During Hastings and Cornwallis era, many Armenians gave up trade and commerce for land control. Most noted of them are Agha Barshick, Khojah Kaworke and Khojah Michael who held salt farms in Sandwip, and revenue ijaradari in eastern Bengal parganas. Khojah Kaworke (better known as Karkoon), Khojah Michael and George Paniatty bought extensive zamindaris in eastern Bengal after the permanent settlement.

In the nineteenth century the Armenian diaspora took a new turn. They started going back to Central Asia and Iran with their great wealth amassed in Bengal. Many of them also went overseas to invest their capital in plantations in partnership with their European counterparts. Though their absolute number declined in consequence, their presence in eastern Bengal trade, particularly in jute and skins and hides trade remained articulate down to the end of the century. The Armenian families who entered land control gradually shifted their interest to other businesses, such as, banking, export trade and agencies to exporters and importers.

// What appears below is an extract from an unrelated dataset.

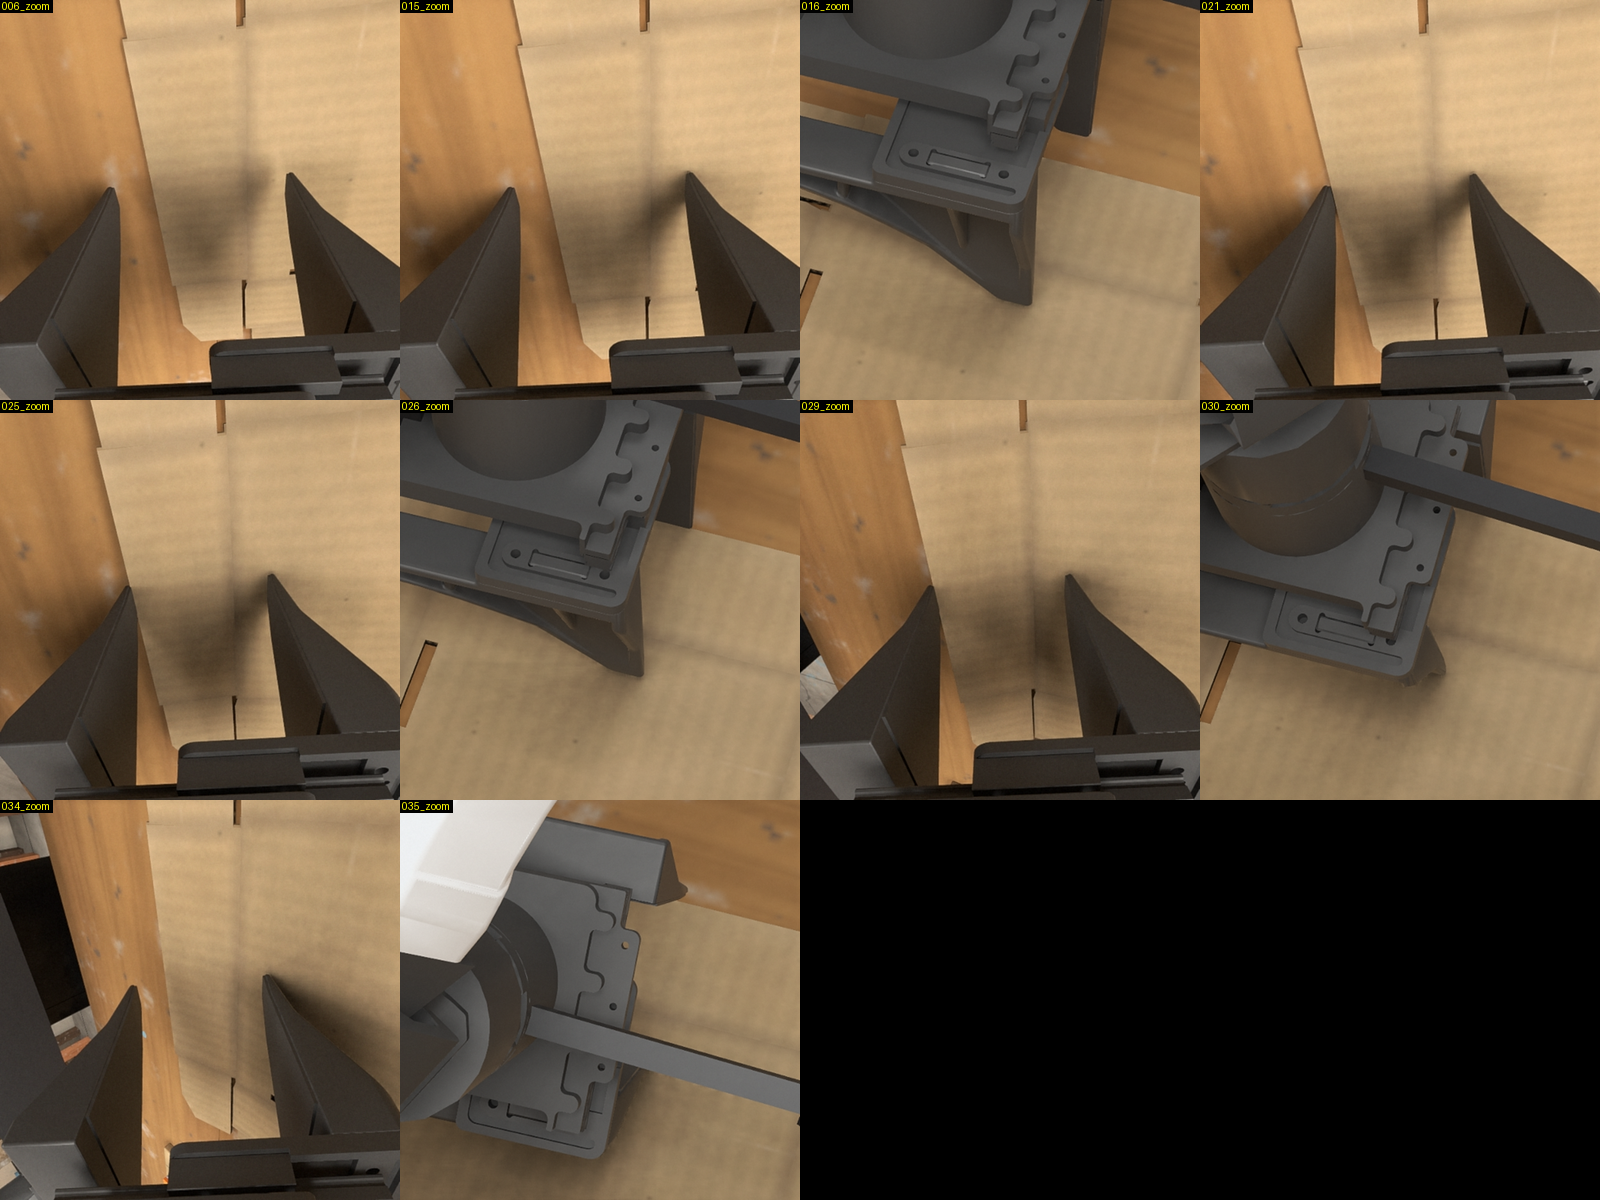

The Armenians had established settlements in Hughli, Chinsura, Saidabad, Murshidabad and Kasimbazar and in some other business centres of Bengal, including Dhaka. They named their Dhaka settlement as Armanitola, a place name that is still there to announce their eventful presence. They were patrons of education. Nicholas Pogose founded a school in Dhaka, which was named after him. In Armanitola the Armenians built the Church of Holy Resurrection in 1781. Prior to building this church they worshipped at a small chapel at Armanitola. In 1837 they had built a Clock Tower on the west of the church that fell down in the earthquake of 1897. There are some Armenian graves in and outside the church. Before this church had been built the Armenians were interned beside the Roman Catholic Church at Tejgaon. Pogoses, Agacys, Michaels, Stephens, Joakims, Sarkiess, Manooks etc were some leading Armenian families. P Arathon, Margar David, Mackertich Abraham George, Michael Sarkies, Abraham Lucas, M Highcazony, AS Mackertich, Tigran Nahapiet Thaddeus Nahapiet, MJ Catchhatoor, Joseph Lazarus were prominent Armenians.

In faith, the Armenians were Christians belonging to Greek or Orthodox Church. They built churches wherever they settled. Armenian churches and secular monuments in Chinsura, Saidabad, Murshidabad, Calcutta and Dhaka are still extant. [Ansar Ali, Sushil Chaudhury and Sirajul Islam]

Bibliography MJ Seth, Armenians in India, Reprint, Calcutta, 1973; S Chaudhury, From Prosperity to Decline - Eighteenth Century Bengal, New Delhi, 1995; Kumkum Chatterjee, Merchants, Politics and Society in Early Modem India, Bihar: 1733-1820, Leiden, 1996; S Chaudhury, The Prelude to Empire; Plassey Revolution of 1757, New Delhi, 2000.